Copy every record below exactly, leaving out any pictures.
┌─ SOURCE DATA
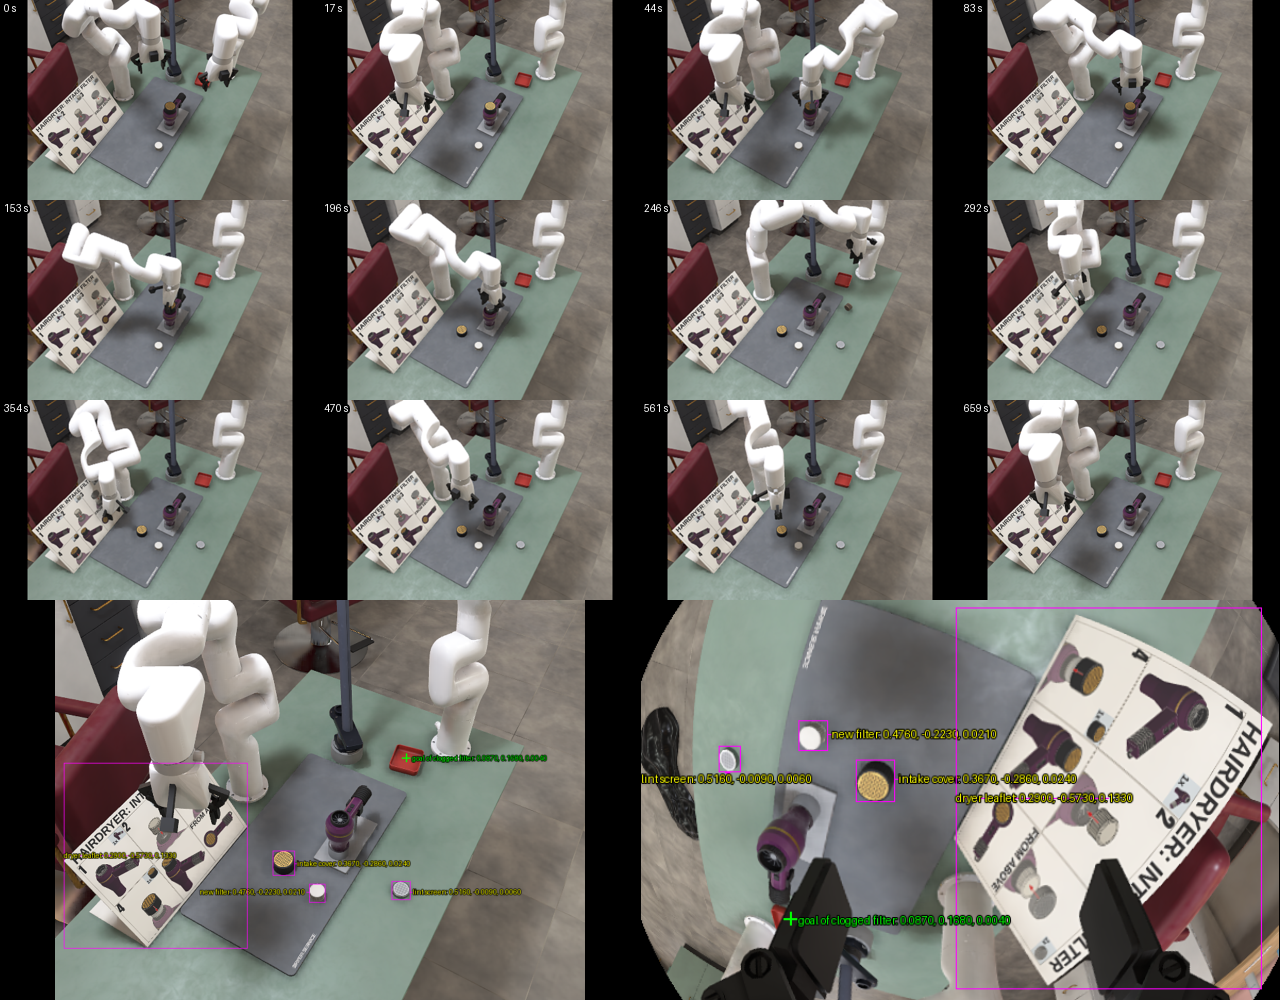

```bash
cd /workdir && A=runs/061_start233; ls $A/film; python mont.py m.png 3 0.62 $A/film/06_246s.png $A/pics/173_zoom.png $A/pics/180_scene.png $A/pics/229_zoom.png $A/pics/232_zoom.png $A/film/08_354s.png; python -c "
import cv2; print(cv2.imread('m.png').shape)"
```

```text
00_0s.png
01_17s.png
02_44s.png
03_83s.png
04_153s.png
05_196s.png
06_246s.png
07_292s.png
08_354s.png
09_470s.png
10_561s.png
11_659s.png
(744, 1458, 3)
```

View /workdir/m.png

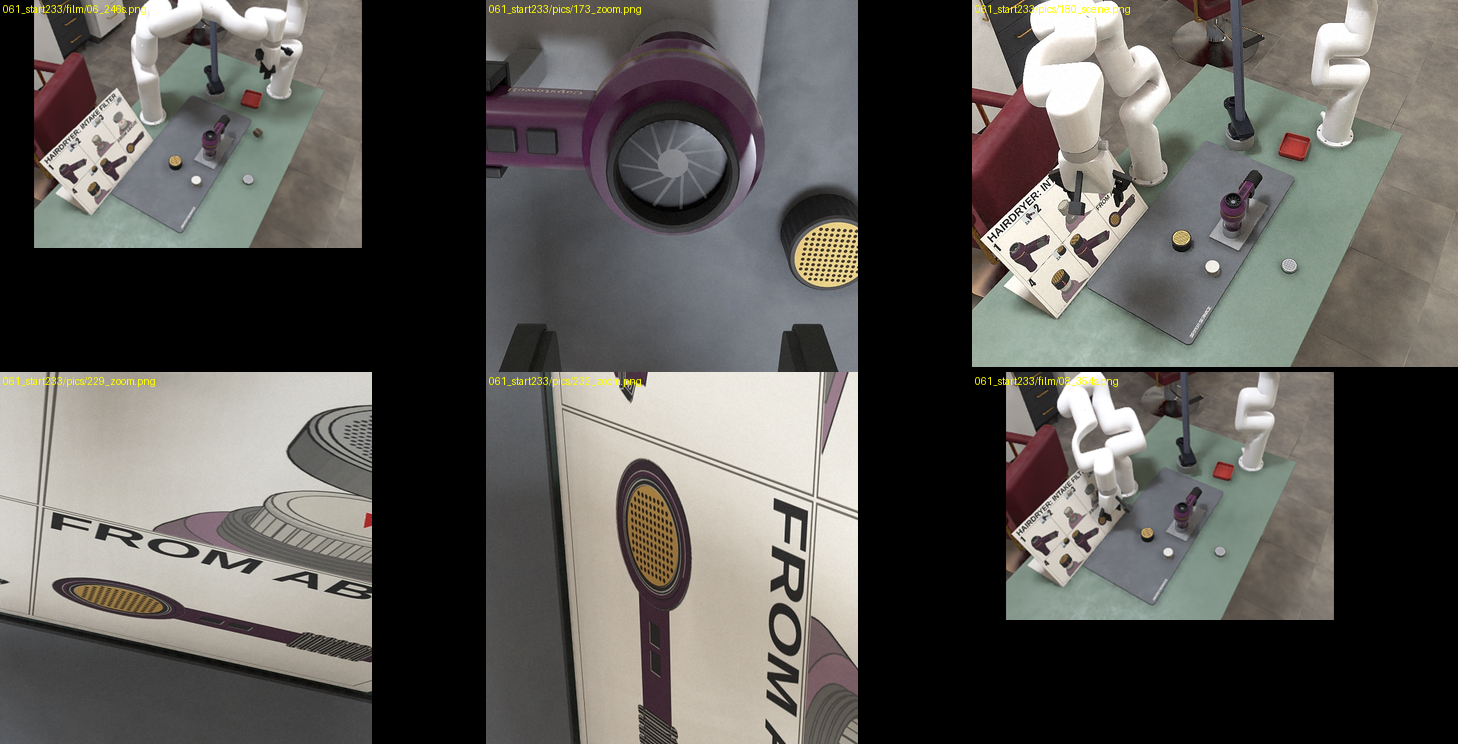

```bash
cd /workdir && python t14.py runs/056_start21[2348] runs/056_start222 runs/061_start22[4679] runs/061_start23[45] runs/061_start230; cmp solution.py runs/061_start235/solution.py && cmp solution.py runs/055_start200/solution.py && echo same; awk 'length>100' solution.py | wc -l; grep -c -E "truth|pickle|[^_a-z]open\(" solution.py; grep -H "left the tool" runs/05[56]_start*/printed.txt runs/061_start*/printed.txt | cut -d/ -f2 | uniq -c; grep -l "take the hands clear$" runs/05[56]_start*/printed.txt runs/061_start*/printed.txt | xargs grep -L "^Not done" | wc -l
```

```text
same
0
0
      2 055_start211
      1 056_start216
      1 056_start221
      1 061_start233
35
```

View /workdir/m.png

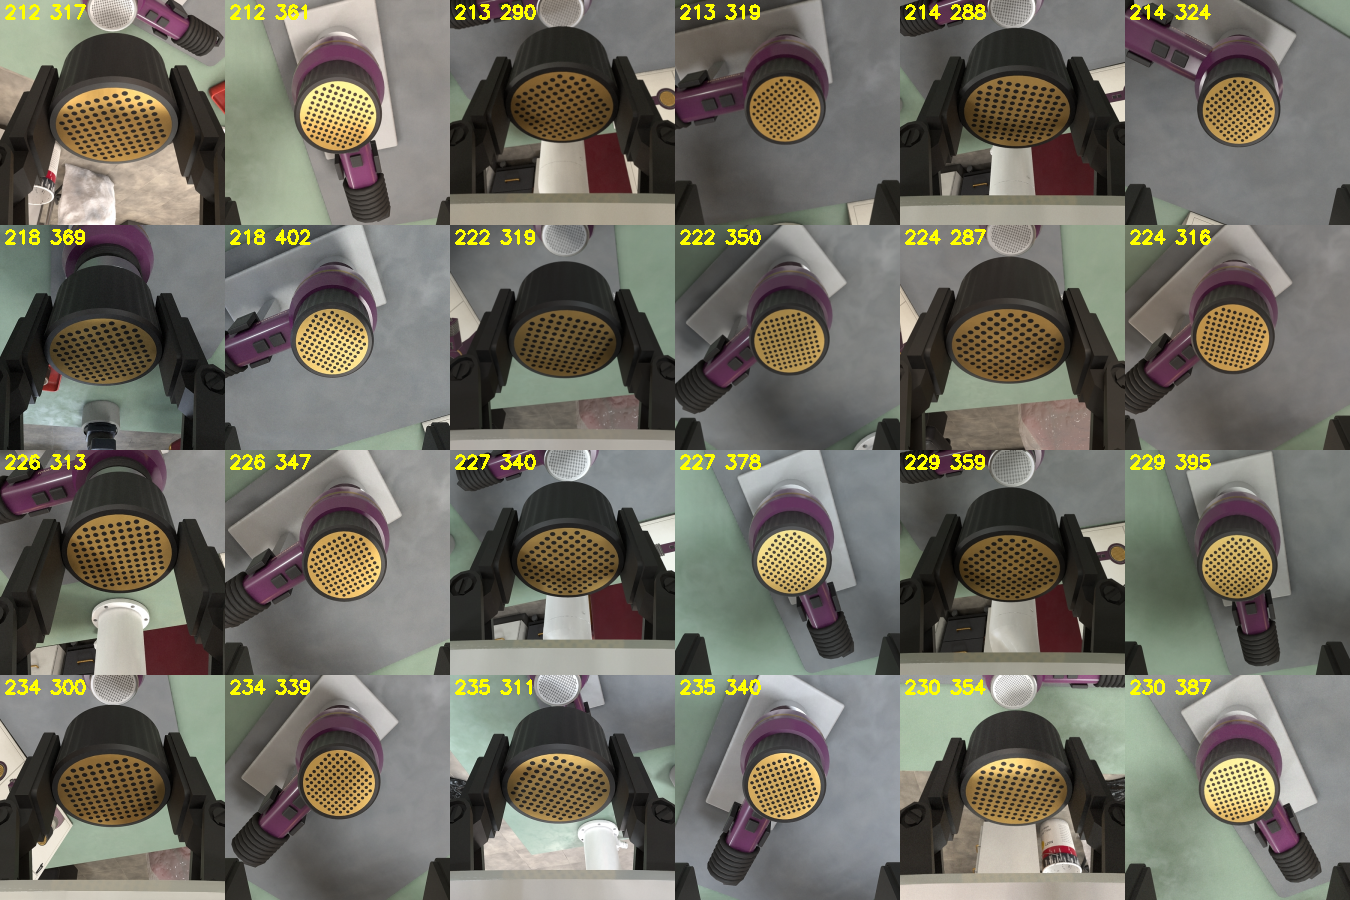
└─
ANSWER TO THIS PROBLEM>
```bash
cd /workdir && A=runs/061_start233; ls $A/film; python mont.py m.png 3 0.62 $A/film/06_246s.png $A/pics/173_zoom.png $A/pics/180_scene.png $A/pics/229_zoom.png $A/pics/232_zoom.png $A/film/08_354s.png; python -c "
import cv2; print(cv2.imread('m.png').shape)"
```

```text
00_0s.png
01_17s.png
02_44s.png
03_83s.png
04_153s.png
05_196s.png
06_246s.png
07_292s.png
08_354s.png
09_470s.png
10_561s.png
11_659s.png
(744, 1458, 3)
```

View /workdir/m.png


```bash
cd /workdir && python t14.py runs/056_start21[2348] runs/056_start222 runs/061_start22[4679] runs/061_start23[45] runs/061_start230; cmp solution.py runs/061_start235/solution.py && cmp solution.py runs/055_start200/solution.py && echo same; awk 'length>100' solution.py | wc -l; grep -c -E "truth|pickle|[^_a-z]open\(" solution.py; grep -H "left the tool" runs/05[56]_start*/printed.txt runs/061_start*/printed.txt | cut -d/ -f2 | uniq -c; grep -l "take the hands clear$" runs/05[56]_start*/printed.txt runs/061_start*/printed.txt | xargs grep -L "^Not done" | wc -l
```

```text
same
0
0
      2 055_start211
      1 056_start216
      1 056_start221
      1 061_start233
35
```

View /workdir/m.png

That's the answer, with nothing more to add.